I saw the Head of the Red Cross. He interviewed me over a double desk and I was always very good at reading on the other side when I was sitting there and he said, ‘How old are you?’ So I said, ‘Twenty, sir.’ I saw him write down, ‘Age twenty. Apparent age sixteen.’ I said, ‘Now you’ve written it down, sir, in black and white, you can’t alter it, but it isn’t sixteen, it’s seventeen.’ He grinned and left it as it was, and passed me. I think he thought if I’d got the cheek to tell him that, I could do anything.

After working in a London hospital for eighteen months, Marjorie, with parental permission, was sent to France. As she left, she was given command of a group of General Service VADs. Coming from an upper-middle-class family, Marjorie was charged with delivering these primarily working-class women to France.

I felt a perfect fool. All the General Service VADs had to be in the charge of a VAD because we were voluntary and the service ones were paid.

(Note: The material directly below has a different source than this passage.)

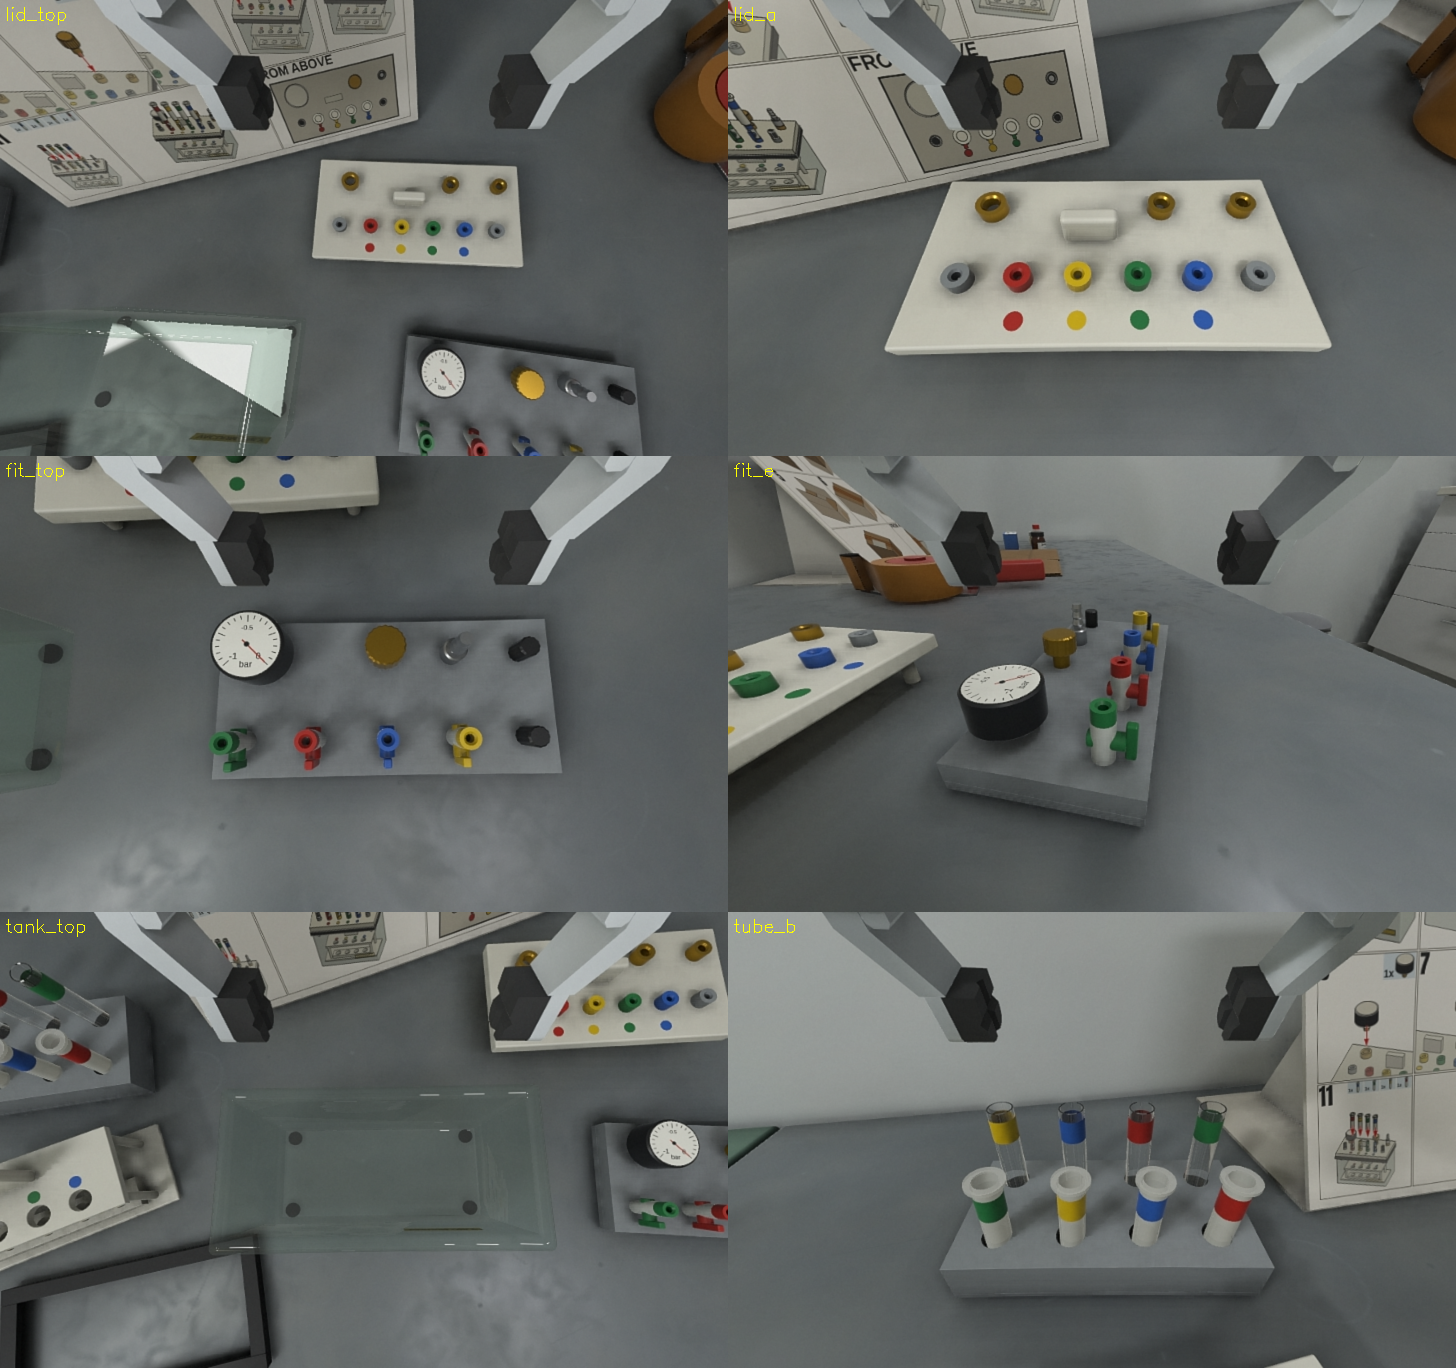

To use the old-fashioned word, they were really charwomen and they had to be taken and lined up on the quay. We were going to the Hotel Christol in Boulogne, so I marched them down the quay, round the other side and down the road and into the hotel, stood them to attention and then handed them over to the office. That was the end of them as far as I was concerned. Lots of them were old enough to be my mother at any rate, if not my grandmother, and there was I. I suppose you look more mature in uniform, but I couldn’t have looked very old.

Marjorie was unaware of the increasingly bleak outlook in France. The morning after she arrived, Field Marshal Haig had held a conference with all his army commanders to discuss the arrangements for defending the front, which included agreeing the disposition and use of the reserves and the crucial role of the artillery during the German offensive. Then, after returning to London, Haig continued to press for fresh drafts, stressing the urgent nature of his demands, but, while supplies continued to pour across the Channel, reinforcements did not.

By the end of February, Nurse Marjorie Grigsby had been sent to work at No. 2 Red Cross Hospital, Rouen. When she arrived, she had opened her suitcase to find a letter from her mother offering a few friendly words of advice: she must always remember how she had been brought up and not mix with the wrong people.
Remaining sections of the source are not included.